Seasonings are spices kept in your pantry. It is recommended to replace all your spices each year or two. The strength of the spice diminishes as time goes by. My reality is I buy new ones as I run out. I do not label mine when I open them. (Though that is a great idea to keep track of the time it has been in your pantry.) If the flavor doesn’t come through I add more. I should throw out and replace, but I have a hard time wasting food or money.
Black Peppercorns | “The dried dark berries from the pepper plant.”May be used whole or a course to fine grind.The larger the grind the more powerful the taste. |
Cayenne Pepper(Ground Red Pepper) | “Made from the dried flesh of a variety of red chilis. It is generally used more for flavoring then for heat.”Ground spice.Used in chilis or gumbo. |
Chili Powder | A blend of dried red chiles, cumin, oregano and garlic.Common in Mexican and Southwestern recipes. |
Cinnamon | Sweet spice.Commonly used to flavor baked goods.May be used in stick form or ground. |
Clove | Dried and unopened myrtle-flower bud.May be used in stick form or ground.Ground cloves are used in desserts. |
Cumin | A Middle Eastern spice.A strong, aromatic flavor. |
Dry Mustard(Mustard Powder) | Finely ground mustard seed.Strong flavor.Commonly added to barbecue sauces. |
Ginger | Has a sweet, spicy flavor.Used commonly in Indian and Asian foods as well as desserts.May be found crystallized, candied, or ground. |
Kosher Salt | Coursely ground.Can be used in almost anything.Contains no iodine. |
Paprika | A powder comprised of a variety of dried red peppers.Used to season casseroles, baked potatoes, appetizers, chicken, salad dressings. |
Red Pepper Flakes(Crushed Red Pepper) | The flesh and seeds of dried chilis.Used to add spice to vegetables and sauces. |
Table Salt | Finely ground.Dissolves quickly.”If you use it in place of coarse salt, cut the amount approximately in half.” |
To learn even more about Seasoning read pages 24-27 in the Martha Stewart’s Cooking School Cookbook.
Assignment:
- Print the review sheet.
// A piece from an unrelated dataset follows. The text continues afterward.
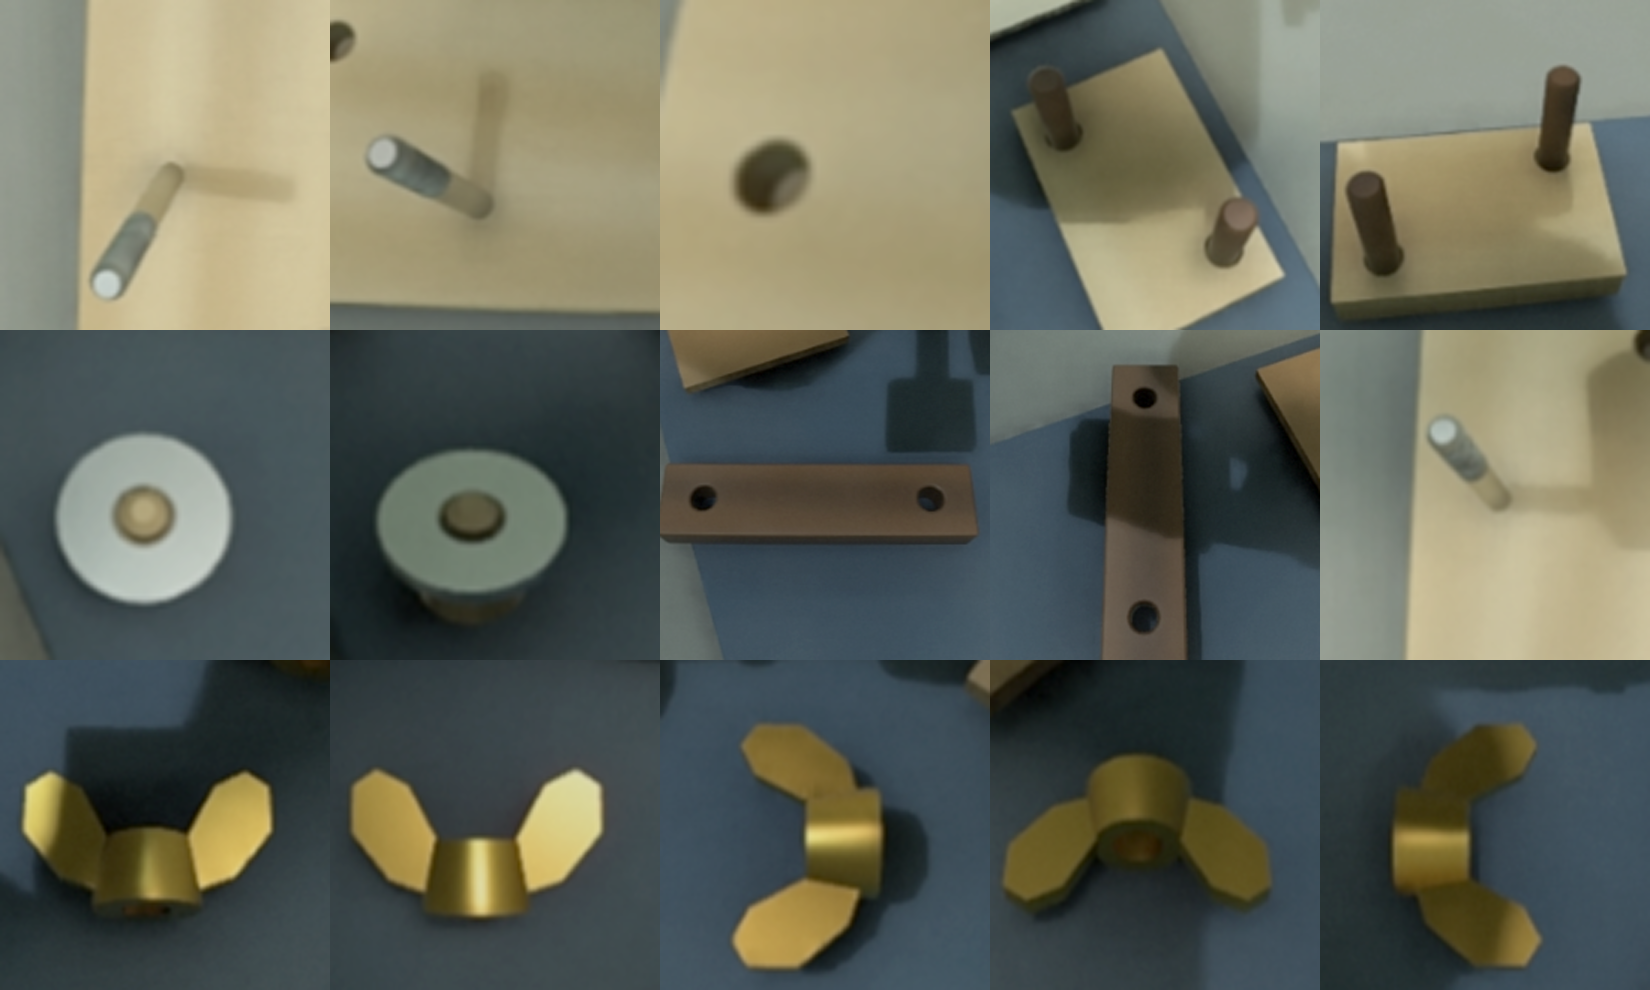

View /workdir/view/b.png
Cut along the lines. Match the seasoning to the description. Check your work.
- Print and take the review quiz. The answers are at the bottom of the sheet so fold it over once you print.
- Go to your kitchen and find these seasonings. Smell them and take a LITTLE taste to become more familiar with them.
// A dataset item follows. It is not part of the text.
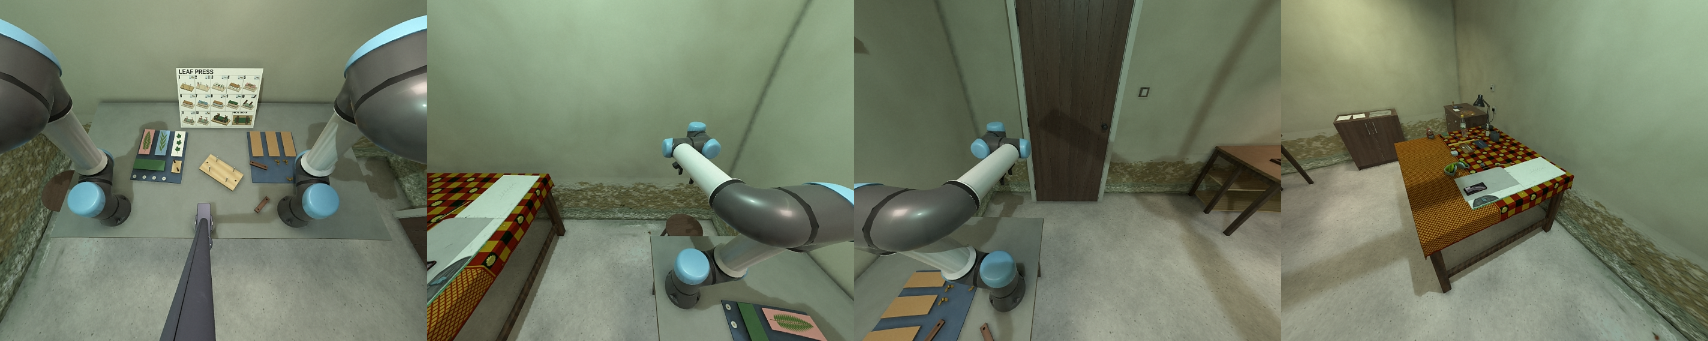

Extra Knowledge: When spices are heated directly in oil at the beginning of the cooking process (while you saute, say, onion and garlic), they “bloom” becoming toasty and richer tasting. If you wait to add the spices until just before your dish is done, they won’t release their powerful flavors. Your food will be bland or bitter, rather than full of fire. (Real Simple, January 2013)
Fun Fact: The original edition of Fannie Farmer’s cookbook had an ad for King Arthur Flour. Did you know King Arthur Flour still exists today? We enjoy a lot of the items they sell today!
4 Replies to "Seasonings"
hezzid January 20, 2014 (3:57 pm)
Like you, I only replace my spices whenever they are empty. Love your fact sheet! Visiting from the SITS tribe.
Kimberly FiveLittleChefs January 20, 2014 (8:40 pm)
I’m glad I’m not the only one! Thanks for stopping by.
sheriannricherson January 20, 2014 (9:16 pm)
I use a lot of herbs and spices, but I grow my own. I replace them once a year and use the old ones in the chicken coop. If I have to buy something, I try to buy it whole and use a spice crusher to crush it myself. This gives you a much better taste. I’m Sheri, btw, swinging by from the SITS Girls Tribe.
Kimberly FiveLittleChefs January 20, 2014 (9:52 pm)
We try to grow our own herbs. Sometimes we are more successful then others. One day we will learn how to grow them all well at the same time and I will have my own fresh herbs whenever I need them. I do prefer fresh and do notice a big difference in the taste. It always baffles me why fresh herbs are so expensive. They can be almost the same price as dried in a bottle.